[Fabien Gagnon / Flickr]
L’ACPPU s’inquiète qu’une entreprise ait obtenu une ordonnance d’une Cour supérieure exigeant qu’une chercheuse
de l’Université du Québec à Montréal enfreigne les règles
de confidentialité en révélant le nom des participants à sa
recherche.
Une décision du juge Marc Saint-Pierre de la Cour supérieure
du Québec rendue en janvier dernier a en effet ordonné à la professeure Marie-Ève Maillé de transmettre à l’entreprise
Éoliennes de l’Érable le nom des participants qu’elle a interrogés dans le cadre d’une étude sur les effets du développement d’un parc éolien dans la région d’Arthabaska. Éoliennes de l’Érable avait déposé une motion pour obliger la professeure Maillé à révéler le nom des participants à sa recherche
à la suite du dépôt d’un recours collectif à son endroit au nom de résidents de cette communauté.
« Les chercheurs et les universitaires de tout le pays sont
extrêmement inquiets des conséquences de cette décision
de la Cour supérieure du Québec, dit le directeur général de l’ACPPU, David Robinson.
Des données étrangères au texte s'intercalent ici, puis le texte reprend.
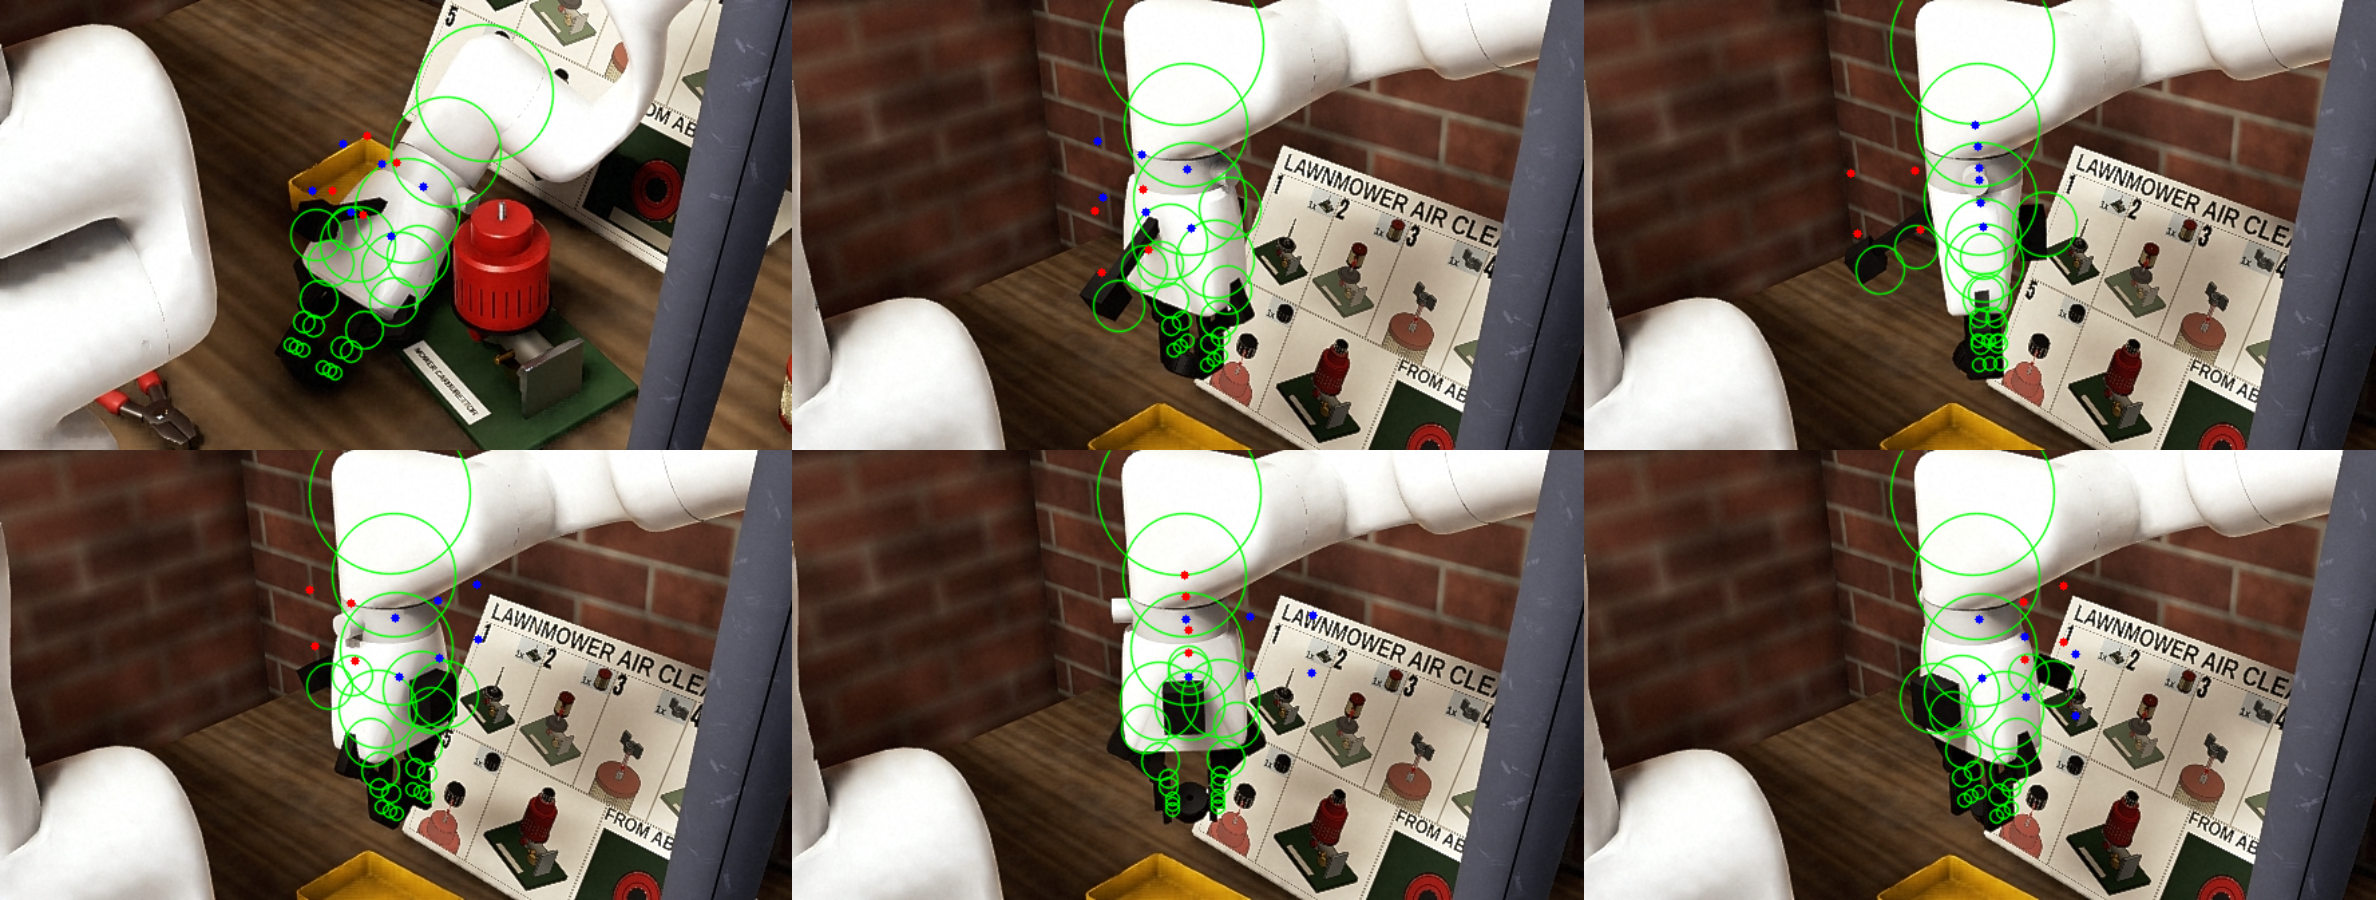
La protection de la confidentialité des participants aux travaux de recherche est une obligation éthique et professionnelle. »
M. Robinson souligne qu’en 2014, une décision de la Cour supérieure du Québec (Parent c. R., 2014 QCCS 132) avait mis fin aux procédures de saisie de dossiers de recherche confidentiels à l’endroit de deux professeurs de l’Université d’Ottawa. La juge Sophie Bourque avait empêché le Service de
police de la Ville de Montréal d’avoir accès aux enregistrements d’entrevues avec des participants à une étude, ce qui avait confirmé pour la première fois le droit des chercheurs
de protéger l’information confidentielle nécessaire à leur
travail académique.
« Le principe fondamental du secret professionnel entre
un chercheur et un participant est en jeu ici, signale David
Robinson. Tout comme nous reconnaissons que les journalistes ont le droit de protéger leurs sources dans l’intérêt
public, il doit y avoir une reconnaissance semblable pour les chercheurs académiques. Si nous ne pouvons garantir la confidentialité, on musellera un pan important de la recherche académique. »
M. Robinson ajoute que l’UQAM doit tout faire en son pouvoir pour épauler la professeure Maillé en contestant cette
ordonnance du tribunal.
De son côté, la chercheuse espère bien sûr que son université va l’aider à se défendre, mais elle déplore le fait que les médias aient surtout insisté sur les hésitations de l’administration plutôt que sur l’essence du problème. « L’enjeu réel, c’est qu’une compagnie privée a été autorisée par un tribunal à obtenir l’accès à des données confidentielles de recherche », souligne Mme Maillé.
« Je suis chanceuse, j’ai un bon avocat. J’ai la chance que
mon dossier ait été accepté par Pro Bono Québec qui est un organisme qui accepte de représenter des gens qui n’ont pas accès à l’aide juridique. Sans cela, les frais juridiques engagés depuis avril seraient très élevés », raconte-t-elle.
Avec l’aide de son avocat, elle a ainsi introduit une requête
en annulation de l’ordonnance, et cette démarche suit son cours. Le Fonds de recherche du Québec a déposé une requête pour intervenir au dossier et faire valoir l’intérêt supérieur de la recherche.
« J’ai offert à Éoliennes de l’Érable de leur remettre des données dénominalisées, mais les dirigeants ne sont pas intéressés,
car ils veulent des noms. Ils veulent aussi mes notes laissées dans les documents de recherche afin de pouvoir me discréditer en tant que témoin-expert et discréditer aussi les participants à ma recherche qui feraient partie du recours collectif », ajoute Mme Maillé.
La chercheuse est persuadée qu’elle saura convaincre un juge d’infirmer l’ordonnance, si son avocat a la chance de
plaider et de faire valoir ses arguments en faveur de l’importance de préserver la confidentialité de la recherche. Ce qu’elle
craint cependant, c’est qu’une entente hors cours intervienne entre l’entreprise et les participants au recours collectif. Le procès est fixé au printemps 2017 et une entente mettrait fin aux procédures pour faire casser l’ordonnance.
« Il se pourrait au bout du compte qu’on ne puisse pas faire
annuler l’ordonnance, ce qui serait fort contrariant. Ce jugement crée un dangereux précédent », indique-t-elle.